Kaepernick’s Protest Is the Tip of the Institutional Racism Iceberg

Politics Features Colin Kaepernick
Kaepernick’s Protest Is the Tip of the Institutional Racism Iceberg

Some people couldn’t get their heads around Colin Kaepernick’s protest last fall. To many white fans, Kaepernick was living proof that there wasn’t a race problem in football or in America. A black man—with visible tattoos, no less!—succeeding as an NFL quarterback was proof of how tolerant we all were. Instead of expressing his dissatisfaction, he should have been thanking the league, the fans, and America for his fame and fortune.

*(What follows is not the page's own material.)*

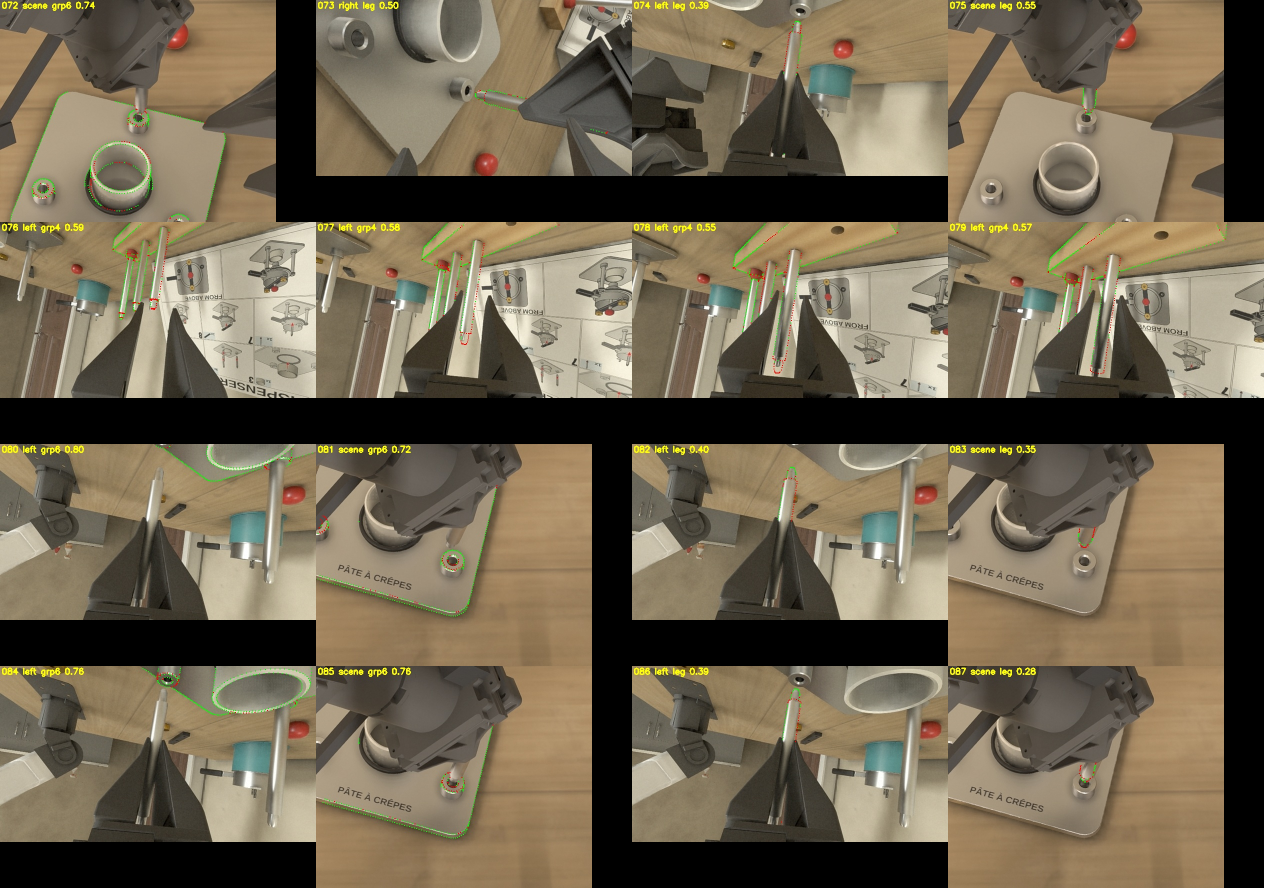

What’s ironic is that Kaepernick’s situation encapsulates precisely the problem his critics insist doesn’t exist. The forces that he was protesting were always there, but because fans couldn’t see how they affected him, they determined that he just enjoyed whining. Hardly anyone argues that racism has been eradicated from our society, but Kaepernick struck a nerve when he posited that systemic racism still pervades American institutions. Now, an invisible system is working against him, and it goes by the same name as the forces he was calling out in the first place: institutional racism.

Institutional racism is a tricky concept for a lot of people, particularly when it comes to sports, because individual instances of racism are what grab headlines. The powers that be are quick to condemn players for using racial slurs, for example, or to banish those whose racism becomes public. Apologies are made and accepted, resignations are handed in, and the immediate race problem has been solved. There are countless stories of athletes of color who have, whether out of genuine forgiveness or lack of a sensible alternative, accepted the apologies of a colleague or fan for a racist incident and moved on for the good of the game.

It’s much more difficult to detect institutional racism, but a league shouldn’t get a free pass just because it condemns those members whose racism cannot be ignored. Institutional racism is about quiet, pervasive discrimination in the attitude of an institution. Let us examine the prevailing attitude of the NFL when it comes to Kaepernick.

Kaepernick may have peaked early, but he is a gifted quarterback in a league that could use about ten more gifted quarterbacks. The case can and has been made that he is better than several of the 32 QB’s predicted to start next season. He’s certainly better than many of the other free agent playcallers who have been signed this offseason. Even if he doesn’t deserve to start, few teams have a better backup, particularly considering that Kaepernick’s ground game would provide many offenses with an entirely new dimension. Personally, I think even teams with an established starter could benefit from periodically playing him, but that’s a different column. Point is, he’s more than deserving of a spot on a roster, somewhere.

It’s common knowledge that NFL teams don’t really shy away from players with “baggage.” Tim Tebow, Robert Griffin III, and Johnny Manziel have all received second and even third chances after failing, dramatically and publicly, to live up to expectations. Kaepernick, a Super Bowl veteran, would be less of a risk than those players in many ways, but there’s one thing that makes him riskiest of all: if the NFL continues to give him the platform, he may continue to call attention to the problems faced by racial minorities in America.

If an owner came out and said he didn’t want an outspoken black man on his team, that would be case closed. In reality, nobody has to say it. It’s even theoretically possible that no single owner has thought that. What’s clear is that the NFL’s leadership, collectively, fears the conversation Kaepernick has started and would prefer that it cease.

The blame does not rest solely with one owner or general manager, or even with Commissioner Roger Goodell. It rests with the NFL’s ruling class, everyone who could make a difference by hiring Kaepernick or stating publicly that he deserves a spot on a roster. Despite significant evidence to the contrary, this class takes it for granted that Kaepernick does not deserve a shot. That is the unspoken dogma, and so far nobody in a position to challenge it has done so.

Even if you did find an owner who sympathized with Kaepernick—keeping in mind that several of them are friends of Donald Trump—good luck finding one willing to say so out loud, particularly to his peers. Perhaps, in some front office, there is a Branch Rickey-like executive who would love to help Kaepernick continue his career, but it is manifestly true that no one is willing to stick his neck out. That doesn’t mean every NFL executive is a white-hood-wearing racist, but it does mean that the league’s unofficial policy is to exclude a qualified black quarterback whose only significant liability is his “controversial” stance on race in America.

Is any one person enforcing the policy? Almost certainly not. Nobody has to, because those who could break with it are united in their silence. Even those who may privately sympathize with Kaepernick are comfortable in their silence, and they would be uncomfortable doing anything else.

When no member of an institution is willing to call out a racial injustice, to question a status quo that deserves, at the very least, to be questioned, then that institution is institutionally racist. No one has to say “We don’t want him in the league.” No one even has to work toward that end. Among the NFL’s ruling class, it’s implicitly understood. The league can remain apolitical all it wants, but, in reality, it took a stance on this issue long ago. Without anyone giving the order, it has blacklisted Colin Kaepernick for speaking out about institutional racism. If you didn’t know what institutional racism was before, you do now.